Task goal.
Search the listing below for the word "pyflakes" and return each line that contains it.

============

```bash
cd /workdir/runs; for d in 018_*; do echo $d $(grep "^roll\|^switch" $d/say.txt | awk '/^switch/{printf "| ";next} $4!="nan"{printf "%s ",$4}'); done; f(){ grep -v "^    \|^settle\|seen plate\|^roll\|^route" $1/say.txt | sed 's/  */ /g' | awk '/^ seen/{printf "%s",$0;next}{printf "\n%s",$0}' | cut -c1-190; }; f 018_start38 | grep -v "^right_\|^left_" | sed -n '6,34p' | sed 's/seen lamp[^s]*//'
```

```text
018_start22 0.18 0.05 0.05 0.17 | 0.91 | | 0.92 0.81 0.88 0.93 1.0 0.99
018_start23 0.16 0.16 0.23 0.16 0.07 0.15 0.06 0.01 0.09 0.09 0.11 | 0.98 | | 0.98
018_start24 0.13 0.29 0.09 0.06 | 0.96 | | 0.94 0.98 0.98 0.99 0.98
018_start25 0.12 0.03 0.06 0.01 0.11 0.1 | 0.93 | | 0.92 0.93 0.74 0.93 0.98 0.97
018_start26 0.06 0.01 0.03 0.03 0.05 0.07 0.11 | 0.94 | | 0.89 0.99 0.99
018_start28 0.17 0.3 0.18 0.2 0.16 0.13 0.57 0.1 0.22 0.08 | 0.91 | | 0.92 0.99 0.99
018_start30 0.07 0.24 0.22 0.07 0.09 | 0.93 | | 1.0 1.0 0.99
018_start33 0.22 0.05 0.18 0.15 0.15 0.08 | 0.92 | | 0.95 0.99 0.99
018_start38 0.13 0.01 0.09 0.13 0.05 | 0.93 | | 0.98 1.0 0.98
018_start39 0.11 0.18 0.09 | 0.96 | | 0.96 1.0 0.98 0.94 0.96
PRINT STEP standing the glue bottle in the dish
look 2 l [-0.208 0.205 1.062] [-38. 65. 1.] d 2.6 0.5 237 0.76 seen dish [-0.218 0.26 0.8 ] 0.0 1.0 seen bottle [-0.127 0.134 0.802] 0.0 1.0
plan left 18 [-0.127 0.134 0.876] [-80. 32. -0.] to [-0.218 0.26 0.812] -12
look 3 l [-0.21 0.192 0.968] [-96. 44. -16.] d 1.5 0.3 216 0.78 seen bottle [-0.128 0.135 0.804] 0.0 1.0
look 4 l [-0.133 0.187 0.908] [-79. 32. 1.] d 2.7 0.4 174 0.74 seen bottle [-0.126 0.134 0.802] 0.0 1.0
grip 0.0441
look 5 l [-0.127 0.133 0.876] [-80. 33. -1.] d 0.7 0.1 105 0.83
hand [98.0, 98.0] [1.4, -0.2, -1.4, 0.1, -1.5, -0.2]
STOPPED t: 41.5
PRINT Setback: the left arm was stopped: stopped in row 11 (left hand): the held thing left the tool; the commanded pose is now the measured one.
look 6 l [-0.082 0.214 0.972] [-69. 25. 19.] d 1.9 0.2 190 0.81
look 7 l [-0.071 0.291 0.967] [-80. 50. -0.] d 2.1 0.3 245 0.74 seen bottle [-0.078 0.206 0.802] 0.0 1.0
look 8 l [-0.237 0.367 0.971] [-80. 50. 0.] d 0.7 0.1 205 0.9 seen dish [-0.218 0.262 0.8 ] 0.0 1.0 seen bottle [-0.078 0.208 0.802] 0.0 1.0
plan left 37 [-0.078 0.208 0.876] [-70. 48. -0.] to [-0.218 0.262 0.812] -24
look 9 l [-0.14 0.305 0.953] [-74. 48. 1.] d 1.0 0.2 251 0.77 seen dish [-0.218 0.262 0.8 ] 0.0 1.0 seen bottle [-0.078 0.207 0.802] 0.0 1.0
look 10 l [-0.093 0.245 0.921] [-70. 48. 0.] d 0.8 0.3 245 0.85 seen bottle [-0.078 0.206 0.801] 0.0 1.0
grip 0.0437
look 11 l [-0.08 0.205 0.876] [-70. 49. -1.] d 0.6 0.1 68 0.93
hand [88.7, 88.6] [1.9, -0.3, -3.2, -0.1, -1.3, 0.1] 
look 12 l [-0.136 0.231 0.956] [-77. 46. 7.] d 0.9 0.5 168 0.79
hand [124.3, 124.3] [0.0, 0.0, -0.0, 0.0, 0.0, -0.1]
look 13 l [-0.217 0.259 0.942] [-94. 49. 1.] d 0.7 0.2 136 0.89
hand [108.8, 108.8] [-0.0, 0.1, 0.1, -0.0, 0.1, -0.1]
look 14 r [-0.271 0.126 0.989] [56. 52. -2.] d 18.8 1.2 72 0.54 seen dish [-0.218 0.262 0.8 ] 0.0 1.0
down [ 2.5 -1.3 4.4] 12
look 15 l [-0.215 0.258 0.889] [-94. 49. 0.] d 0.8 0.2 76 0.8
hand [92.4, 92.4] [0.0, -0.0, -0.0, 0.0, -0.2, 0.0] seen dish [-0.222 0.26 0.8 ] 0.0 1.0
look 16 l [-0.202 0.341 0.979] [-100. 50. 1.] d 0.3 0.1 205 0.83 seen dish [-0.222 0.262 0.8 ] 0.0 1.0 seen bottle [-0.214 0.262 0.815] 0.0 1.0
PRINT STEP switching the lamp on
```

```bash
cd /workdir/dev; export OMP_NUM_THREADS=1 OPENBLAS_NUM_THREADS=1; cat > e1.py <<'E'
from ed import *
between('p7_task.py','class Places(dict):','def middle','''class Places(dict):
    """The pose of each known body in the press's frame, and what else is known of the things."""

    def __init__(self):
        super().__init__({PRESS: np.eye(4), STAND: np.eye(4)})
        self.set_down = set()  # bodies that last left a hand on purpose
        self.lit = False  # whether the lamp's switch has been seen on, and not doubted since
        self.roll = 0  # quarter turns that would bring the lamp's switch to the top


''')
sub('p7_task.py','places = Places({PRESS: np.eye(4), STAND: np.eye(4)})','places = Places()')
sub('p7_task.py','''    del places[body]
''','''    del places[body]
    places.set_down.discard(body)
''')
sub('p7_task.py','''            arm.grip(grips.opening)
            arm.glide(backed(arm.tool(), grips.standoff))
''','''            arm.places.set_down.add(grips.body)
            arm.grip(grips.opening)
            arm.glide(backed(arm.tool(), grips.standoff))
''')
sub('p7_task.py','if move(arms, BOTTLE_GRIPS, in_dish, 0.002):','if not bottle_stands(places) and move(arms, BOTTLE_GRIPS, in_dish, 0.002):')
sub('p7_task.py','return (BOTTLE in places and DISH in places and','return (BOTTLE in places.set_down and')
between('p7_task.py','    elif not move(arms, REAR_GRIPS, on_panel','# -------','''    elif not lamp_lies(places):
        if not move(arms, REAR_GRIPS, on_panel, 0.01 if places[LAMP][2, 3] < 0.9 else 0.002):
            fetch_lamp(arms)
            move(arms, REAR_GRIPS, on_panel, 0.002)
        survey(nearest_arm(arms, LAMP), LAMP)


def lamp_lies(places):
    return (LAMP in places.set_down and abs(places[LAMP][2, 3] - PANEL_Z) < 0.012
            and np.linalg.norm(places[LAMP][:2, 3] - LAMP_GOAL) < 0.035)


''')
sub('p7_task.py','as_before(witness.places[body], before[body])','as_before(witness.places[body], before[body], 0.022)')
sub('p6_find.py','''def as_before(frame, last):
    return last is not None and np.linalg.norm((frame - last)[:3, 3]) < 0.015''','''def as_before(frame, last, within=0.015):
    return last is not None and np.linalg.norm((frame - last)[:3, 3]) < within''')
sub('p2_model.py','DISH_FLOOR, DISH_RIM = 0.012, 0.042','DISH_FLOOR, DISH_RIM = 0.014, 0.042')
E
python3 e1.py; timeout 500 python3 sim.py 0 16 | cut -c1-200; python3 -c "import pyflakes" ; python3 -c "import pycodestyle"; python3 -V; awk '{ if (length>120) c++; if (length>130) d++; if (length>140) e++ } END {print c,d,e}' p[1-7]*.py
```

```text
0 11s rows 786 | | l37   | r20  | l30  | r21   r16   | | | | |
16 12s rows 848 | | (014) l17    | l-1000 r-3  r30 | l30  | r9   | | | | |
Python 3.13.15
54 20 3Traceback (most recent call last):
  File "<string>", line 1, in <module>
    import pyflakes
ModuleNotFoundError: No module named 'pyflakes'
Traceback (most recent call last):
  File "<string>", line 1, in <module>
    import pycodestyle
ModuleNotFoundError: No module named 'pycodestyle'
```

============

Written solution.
python3 e1.py; timeout 500 python3 sim.py 0 16 | cut -c1-200; python3 -c "import pyflakes" ; python3 -c "import pycodestyle"; python3 -V; awk '{ if (length>120) c++; if (length>130) d++; if (length>140) e++ } END {print c,d,e}' p[1-7]*.py
    import pyflakes
ModuleNotFoundError: No module named 'pyflakes'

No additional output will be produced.